Now the problem is I've ran into through lack of thought alone is that swap the entries and sort the list in alphabetical order of it's keys. So when I run the program exchange and special are at the top but the rest of the list is no longer in order. I might have to scrap the essential design where lists are outputted through the code for single entries with keys price and special coming to the top but having order with every other aspect of the list. It's a shame, because it pretty much all might need to go and I really liked the design.

Here is the full code, ignore the fact I'm using constructors on a class that evidently should be using static methods but overlooked that: http://pastebin.com/CdwhcV2L

Here is the code using Printprice to create a list of prices to test another part of the program but also Printprice lists: http://pastebin.com/E2Fq13zF

Output:

john@fekete:~/devel/java/pricecalc$ java backend.test.Test 
I test CalcPrice, but I also test Printprice(Hashtable, Hashtable, String).
Listing Bitcoin and dollar prices, for unit test, check with calculator.
Exchange rate is $127.23 (USDBTC).
Special is 20.0%.
privacy:    $2.0    0.0126BTC, for unit test, check with calculator.
quotaband:  $1.5    0.0094BTC, for unit test, check with calculator.
quotahdd:   $5.0    0.0314BTC, for unit test, check with calculator.
shells:     $5.0    0.0314BTC, for unit test, check with calculator.
hosting:    $10.0   0.0629BTC, for unit test, check with calculator.

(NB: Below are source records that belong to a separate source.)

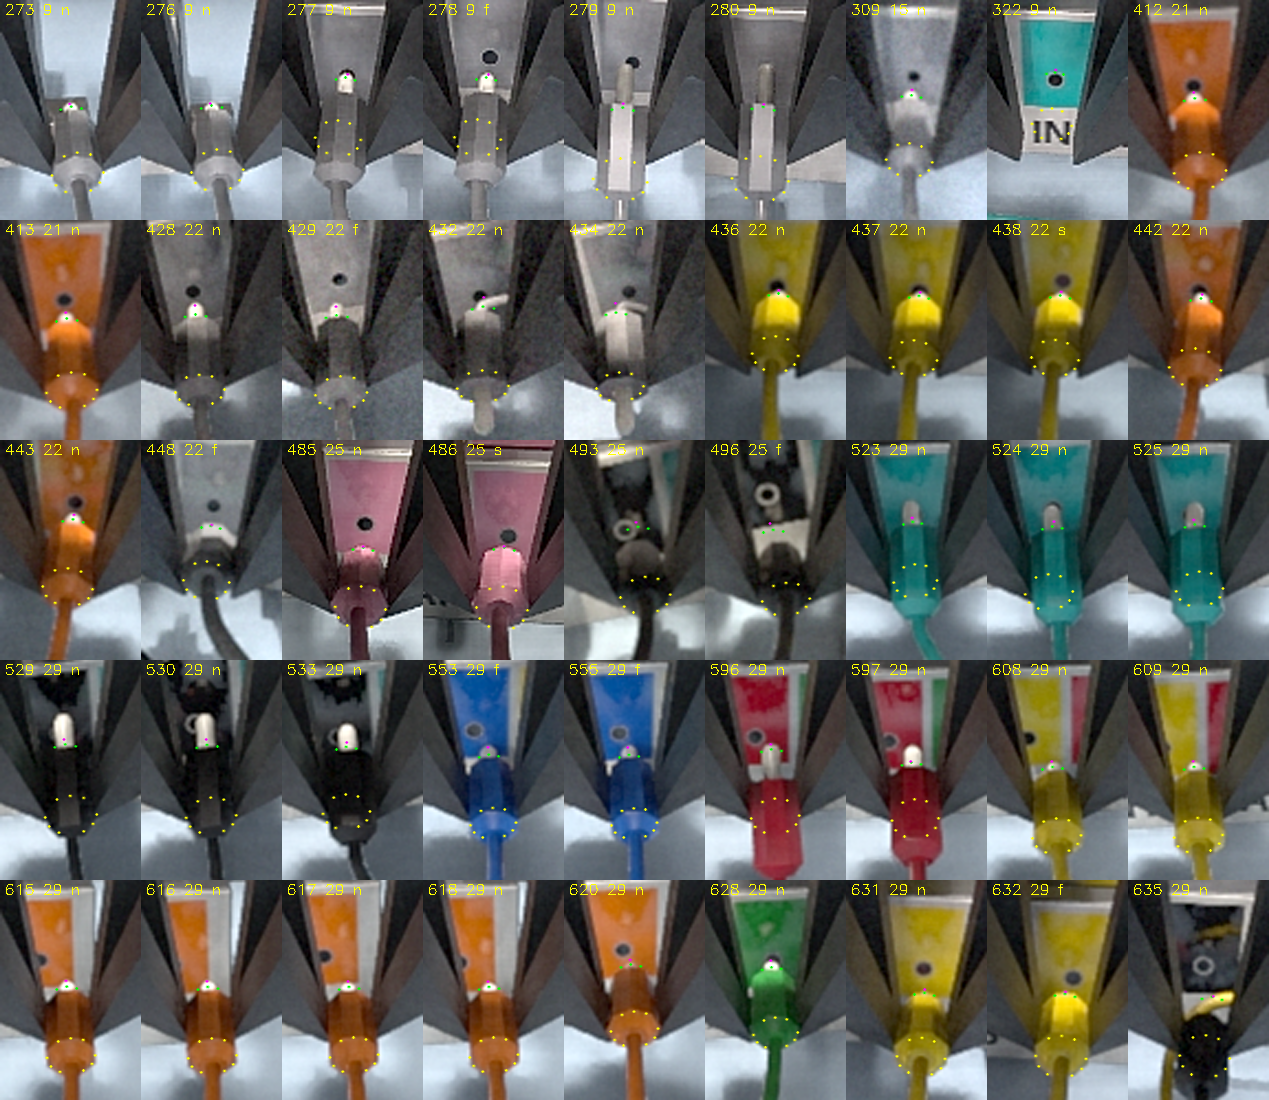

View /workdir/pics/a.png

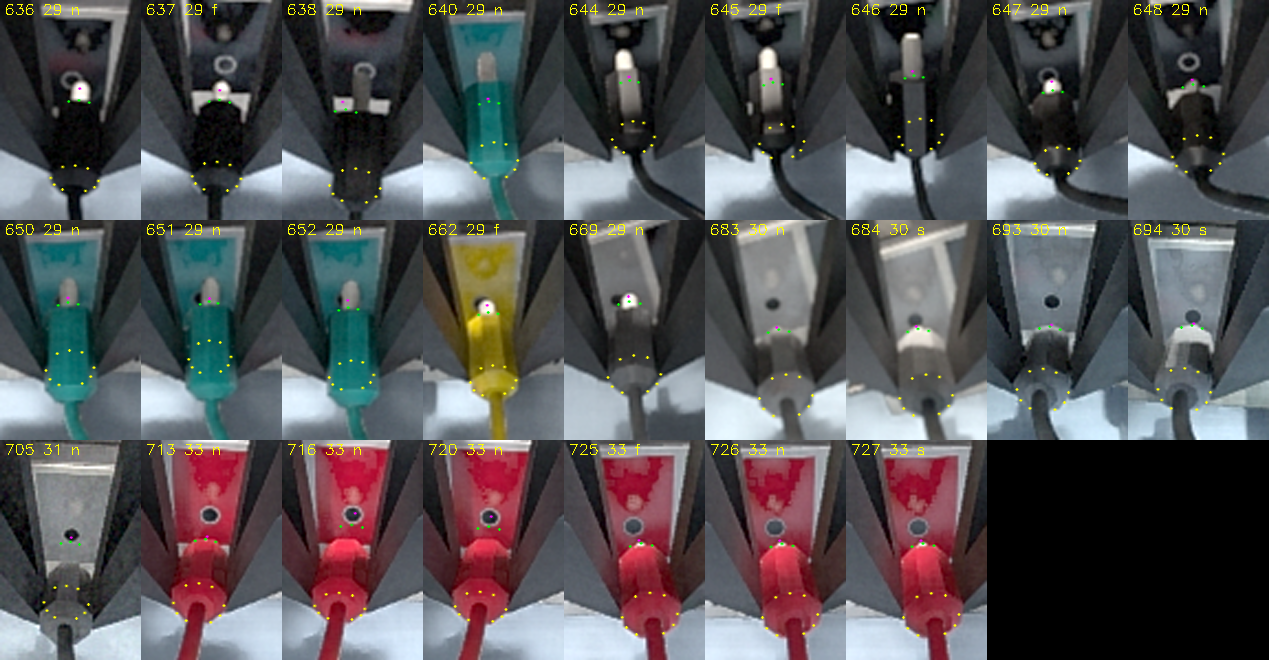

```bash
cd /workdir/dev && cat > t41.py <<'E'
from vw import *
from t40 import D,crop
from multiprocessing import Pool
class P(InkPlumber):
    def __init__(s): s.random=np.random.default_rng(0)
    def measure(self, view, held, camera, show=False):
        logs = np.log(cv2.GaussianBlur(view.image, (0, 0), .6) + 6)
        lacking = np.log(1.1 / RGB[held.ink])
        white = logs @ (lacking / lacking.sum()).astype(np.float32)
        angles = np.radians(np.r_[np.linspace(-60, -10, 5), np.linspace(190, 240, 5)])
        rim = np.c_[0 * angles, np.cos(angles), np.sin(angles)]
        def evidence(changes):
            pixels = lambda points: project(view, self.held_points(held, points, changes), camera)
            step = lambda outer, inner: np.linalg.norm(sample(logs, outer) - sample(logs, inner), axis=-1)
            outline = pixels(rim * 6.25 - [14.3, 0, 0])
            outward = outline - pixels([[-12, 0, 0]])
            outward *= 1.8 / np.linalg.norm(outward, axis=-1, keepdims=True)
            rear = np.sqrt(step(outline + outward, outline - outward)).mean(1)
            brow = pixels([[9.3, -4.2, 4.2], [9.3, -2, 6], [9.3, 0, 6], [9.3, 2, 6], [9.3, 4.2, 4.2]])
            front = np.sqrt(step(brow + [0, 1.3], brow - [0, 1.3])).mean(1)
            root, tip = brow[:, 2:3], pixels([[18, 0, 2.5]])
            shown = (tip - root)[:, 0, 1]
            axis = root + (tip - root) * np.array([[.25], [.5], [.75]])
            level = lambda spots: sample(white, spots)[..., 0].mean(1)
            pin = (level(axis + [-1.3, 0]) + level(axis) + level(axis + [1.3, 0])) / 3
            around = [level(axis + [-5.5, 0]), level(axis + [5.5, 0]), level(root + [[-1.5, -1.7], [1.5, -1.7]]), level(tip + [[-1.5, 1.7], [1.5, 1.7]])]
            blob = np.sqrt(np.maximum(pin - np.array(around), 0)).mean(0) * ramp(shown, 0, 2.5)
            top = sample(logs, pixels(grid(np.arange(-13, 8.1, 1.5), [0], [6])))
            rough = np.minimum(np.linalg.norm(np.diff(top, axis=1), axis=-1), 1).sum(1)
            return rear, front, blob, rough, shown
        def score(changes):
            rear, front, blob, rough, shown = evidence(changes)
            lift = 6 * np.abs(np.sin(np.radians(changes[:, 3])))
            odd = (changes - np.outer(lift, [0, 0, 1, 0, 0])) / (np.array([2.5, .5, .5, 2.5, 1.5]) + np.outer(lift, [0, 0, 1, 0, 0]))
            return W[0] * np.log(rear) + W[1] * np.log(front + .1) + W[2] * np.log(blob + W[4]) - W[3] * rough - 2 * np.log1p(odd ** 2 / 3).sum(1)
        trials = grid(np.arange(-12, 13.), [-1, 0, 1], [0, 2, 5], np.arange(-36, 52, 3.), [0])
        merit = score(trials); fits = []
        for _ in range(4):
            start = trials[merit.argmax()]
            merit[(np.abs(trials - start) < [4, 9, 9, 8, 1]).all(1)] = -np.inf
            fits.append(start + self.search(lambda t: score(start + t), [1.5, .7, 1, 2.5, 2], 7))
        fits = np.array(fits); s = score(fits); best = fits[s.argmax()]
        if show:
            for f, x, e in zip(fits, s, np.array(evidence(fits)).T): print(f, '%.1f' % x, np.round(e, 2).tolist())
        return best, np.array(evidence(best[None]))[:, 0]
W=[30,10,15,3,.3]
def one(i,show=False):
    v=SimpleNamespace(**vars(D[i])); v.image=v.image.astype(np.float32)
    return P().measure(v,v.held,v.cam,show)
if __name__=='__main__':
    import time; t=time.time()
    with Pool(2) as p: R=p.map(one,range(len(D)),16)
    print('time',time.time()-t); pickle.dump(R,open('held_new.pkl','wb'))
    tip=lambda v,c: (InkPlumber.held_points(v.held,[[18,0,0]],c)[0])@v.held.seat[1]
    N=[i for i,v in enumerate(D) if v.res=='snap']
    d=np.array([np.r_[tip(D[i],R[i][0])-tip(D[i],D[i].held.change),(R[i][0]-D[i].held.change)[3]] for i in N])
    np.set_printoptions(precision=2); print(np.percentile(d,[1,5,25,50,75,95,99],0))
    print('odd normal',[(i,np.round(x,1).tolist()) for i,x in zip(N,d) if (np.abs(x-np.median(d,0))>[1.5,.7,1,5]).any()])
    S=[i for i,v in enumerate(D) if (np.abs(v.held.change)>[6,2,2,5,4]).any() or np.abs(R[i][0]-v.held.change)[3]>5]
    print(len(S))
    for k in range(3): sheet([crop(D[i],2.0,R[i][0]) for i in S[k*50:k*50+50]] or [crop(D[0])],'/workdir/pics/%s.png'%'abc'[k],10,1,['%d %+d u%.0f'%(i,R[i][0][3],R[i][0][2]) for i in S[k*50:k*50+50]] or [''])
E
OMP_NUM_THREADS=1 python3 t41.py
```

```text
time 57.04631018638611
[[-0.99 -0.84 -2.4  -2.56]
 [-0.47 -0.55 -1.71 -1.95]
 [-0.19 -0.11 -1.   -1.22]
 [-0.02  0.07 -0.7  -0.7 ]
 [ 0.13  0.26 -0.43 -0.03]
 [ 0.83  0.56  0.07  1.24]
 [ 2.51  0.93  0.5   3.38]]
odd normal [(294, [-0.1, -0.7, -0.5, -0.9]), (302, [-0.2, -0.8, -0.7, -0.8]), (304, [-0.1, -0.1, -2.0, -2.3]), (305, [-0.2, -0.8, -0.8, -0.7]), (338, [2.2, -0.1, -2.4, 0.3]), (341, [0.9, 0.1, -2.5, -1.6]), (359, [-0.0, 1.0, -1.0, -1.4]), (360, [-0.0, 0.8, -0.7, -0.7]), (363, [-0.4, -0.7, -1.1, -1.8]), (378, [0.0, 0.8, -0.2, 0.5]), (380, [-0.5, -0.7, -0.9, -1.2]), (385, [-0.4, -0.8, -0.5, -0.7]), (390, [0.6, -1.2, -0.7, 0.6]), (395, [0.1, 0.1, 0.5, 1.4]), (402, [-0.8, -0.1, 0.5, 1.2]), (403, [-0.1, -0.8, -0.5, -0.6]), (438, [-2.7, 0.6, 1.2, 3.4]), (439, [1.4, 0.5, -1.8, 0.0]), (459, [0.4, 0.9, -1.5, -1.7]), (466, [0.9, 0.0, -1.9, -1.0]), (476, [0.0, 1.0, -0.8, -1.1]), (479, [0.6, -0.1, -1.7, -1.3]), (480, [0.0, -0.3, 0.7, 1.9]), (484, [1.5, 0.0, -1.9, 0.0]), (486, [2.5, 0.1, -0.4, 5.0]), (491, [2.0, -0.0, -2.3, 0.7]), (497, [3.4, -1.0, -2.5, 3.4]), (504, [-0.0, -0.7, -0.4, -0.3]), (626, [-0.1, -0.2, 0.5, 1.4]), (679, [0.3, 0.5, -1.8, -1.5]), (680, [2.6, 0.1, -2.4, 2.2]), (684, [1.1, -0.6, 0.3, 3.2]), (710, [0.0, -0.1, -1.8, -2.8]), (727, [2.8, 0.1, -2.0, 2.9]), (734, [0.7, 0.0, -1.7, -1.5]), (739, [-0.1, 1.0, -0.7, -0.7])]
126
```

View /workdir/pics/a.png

The problem appears to be that you are putting the first and second elements back into the vector at the locations that "exchange" and "special" came from, instead of removing "exchange" and "special" from the vector and inserting them at the top of the vector.

Doing this correctly would be more efficient with a LinkedList instead of a Vector. To carry out the required operations, assuming v is a List :

v.add(0, v.remove(v.indexOf("special")));  
v.add(0, v.remove(v.indexOf("exchange")));

This should put "exchange" first, "special" second and the rest of the list will remain in sorted order afterwards.